Na casa de convalescença, está hoje uma menina que pariu um bebé.

Corpo estranho

Na casa de convalescença, está hoje uma menina que pariu um bebé. Não lhe deram alternativa, e ela fê-lo. Mas ela não se diz mãe, nem deu à luz um filho. Ela pariu um ser, feito do sémen indesejado do parente que a violou.

Tem doze anos, esta menina. E quando a vejo, o bebé tem seis meses, mas não parece. Não segura a cabeça e é miudinho como se só tivesse sido parido há pouco. Centímetros poucos de vida indesejada. Não a deixaram ver-se livre dele, daquele apêndice. Mas ela não é mãe. Ela é filha e menina, e olha para o mundo com o olhar egocêntrico de quem o é. Ela quer estar em qualquer lado menos ali, naquela casa de convalescença no fim do mundo, mas tem de estar por causa dele. Desde que o pariu, tudo é ele e por causa dele e à volta dele.

O bebé que tem seis meses e não parece, tem gesso numa perna. Perna fininha de fome. Ela não lhe dá de comer, dizem. Mas a menina sorri, nervosa, e diz que dá. Que gosta daquele apêndice. E como? O gesso, a perna partida? Diz que dormia no chão, o apêndice, quando um parente, o que a violou ou outro, o pisou sem querer. Diz ela. Por isso veio para ali, confirma a cuidadora. Porque tem a perna partida.

Pego no apêndice, que nas minhas mãos é um bebé que sorri quando tapo e destapo a cara, e faço caretas. O gesso é tão grande e tão pesado, naquele corpo de nada. E enquanto ele sorri e eu faço tilintar as chaves do carro para ele alcançar, reparo que o bracinho esquerdo não mexe. Está parado, ao lado dele, como se fosse trapo. E quando lhe toco, a carinha deforma-se e do sorriso nasce um choro.

E como? Desde quando, o bracinho que não mexe? Ela não reparou. Não tinha dado por isso ainda. Talvez essa manhã? Encolhe os ombros. Não sabe.

Está um médico comigo.

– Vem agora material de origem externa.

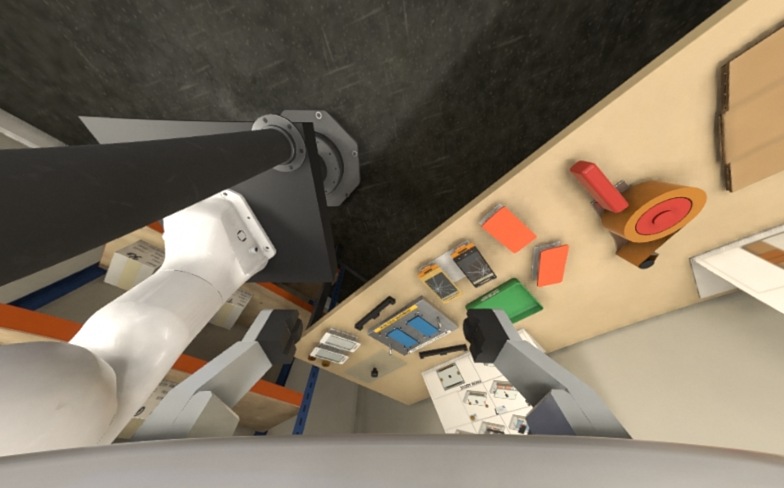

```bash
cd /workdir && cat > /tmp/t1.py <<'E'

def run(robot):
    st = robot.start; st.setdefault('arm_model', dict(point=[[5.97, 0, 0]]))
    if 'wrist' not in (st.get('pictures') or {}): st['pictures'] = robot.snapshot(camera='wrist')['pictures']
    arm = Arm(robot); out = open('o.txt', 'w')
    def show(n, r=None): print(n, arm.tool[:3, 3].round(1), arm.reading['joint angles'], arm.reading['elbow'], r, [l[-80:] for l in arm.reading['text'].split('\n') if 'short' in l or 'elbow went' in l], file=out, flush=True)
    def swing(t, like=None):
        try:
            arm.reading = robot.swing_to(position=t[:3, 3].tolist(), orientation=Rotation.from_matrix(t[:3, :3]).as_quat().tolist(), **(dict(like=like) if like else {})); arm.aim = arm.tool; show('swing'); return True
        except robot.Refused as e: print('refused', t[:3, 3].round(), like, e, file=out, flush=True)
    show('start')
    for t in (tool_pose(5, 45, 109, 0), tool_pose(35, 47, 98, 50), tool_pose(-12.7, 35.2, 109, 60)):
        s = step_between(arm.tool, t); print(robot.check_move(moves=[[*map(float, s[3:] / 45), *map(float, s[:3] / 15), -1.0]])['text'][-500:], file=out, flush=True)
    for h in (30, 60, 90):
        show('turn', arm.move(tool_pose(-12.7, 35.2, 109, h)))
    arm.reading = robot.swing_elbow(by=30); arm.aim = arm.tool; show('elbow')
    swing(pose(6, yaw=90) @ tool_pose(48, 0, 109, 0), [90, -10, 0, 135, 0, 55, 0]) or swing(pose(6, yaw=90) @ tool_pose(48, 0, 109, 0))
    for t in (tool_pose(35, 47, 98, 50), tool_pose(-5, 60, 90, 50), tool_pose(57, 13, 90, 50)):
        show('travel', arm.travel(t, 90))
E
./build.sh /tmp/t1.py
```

Perguntamos à menina se pegou nele pelo braço, se o levantou assim, como se levanta um boneco de trapo. Ela diz que não. É tão bonita, a menina, é difícil não reparar como é bonita. Pestanas grossas e olhos escuros, brilhantes de súplica, onde não consigo conceber que se esconda maldade. Ela diz que não.

Mas pegou.

O apêndice chora durante a noite. Exige sempre, exige mais, e ela não é mãe. Pegou nele sim, agarrou-lhe o braço à bruta, irritada talvez, e rodou-o, e aquele corpo frágil partiu outra vez. Ela não diz. Dizem-no as outras, no silêncio saturado com que nos olham e calam. E confirmam mais tarde, quando sabemos por certo que o braço está partido como a perna.

A menina ainda não percebeu que não foi só violada e pariu um bebé. Mas que é mãe e tem um filho. Arrepende-se, agora. Só que é tarde, e vai pagar caro o não ter percebido logo, desde o exacto momento em que o tio meteu o membro por onde mais tarde saiu o bebé. Devia ter lutado mais, com forças que não tinha, gritado alto que não, mesmo que ele lhe tapasse a boca e prendesse a garganta. Devia ter feito o impossível, porque o corpo ainda lhe pertencia. Depois é que já não. Mal a semente pegou, o corpo passou a ser do mundo dos homens.

Pela porta onde nós saímos, há-de entrar mais tarde a polícia. O tio que a violou, já saiu de cena e não volta a entrar na peça. Num país que não reconhece o estatuto de refugiado, o silêncio é sobrevivência. Não há gritos nem acusações. Os crimes calam-se e encerram-se a sete chaves. São tantos, esses crimes, tantas as vítimas e tantos os vitimários. E é assim que o papel do tio se resume a um acto, aquele em que se livrou do sémen que lhe enchia as calças. Acto fundamental, porque foi desse líquido peganhento que se formou aquele apêndice que ela só quer que morra desde que nasceu. Mas o apêndice resiste a tudo. A polícia vem por ela, porque ele resiste e mostra tudo. As fracturas, a falta de alimento. É pequeno como um verme e, provavelmente, com tanto maltrato, haverá de ter o cérebro de um, mas sobrevive. Ela, é que já deixou de existir. E eu nunca mais hei-de saber dela.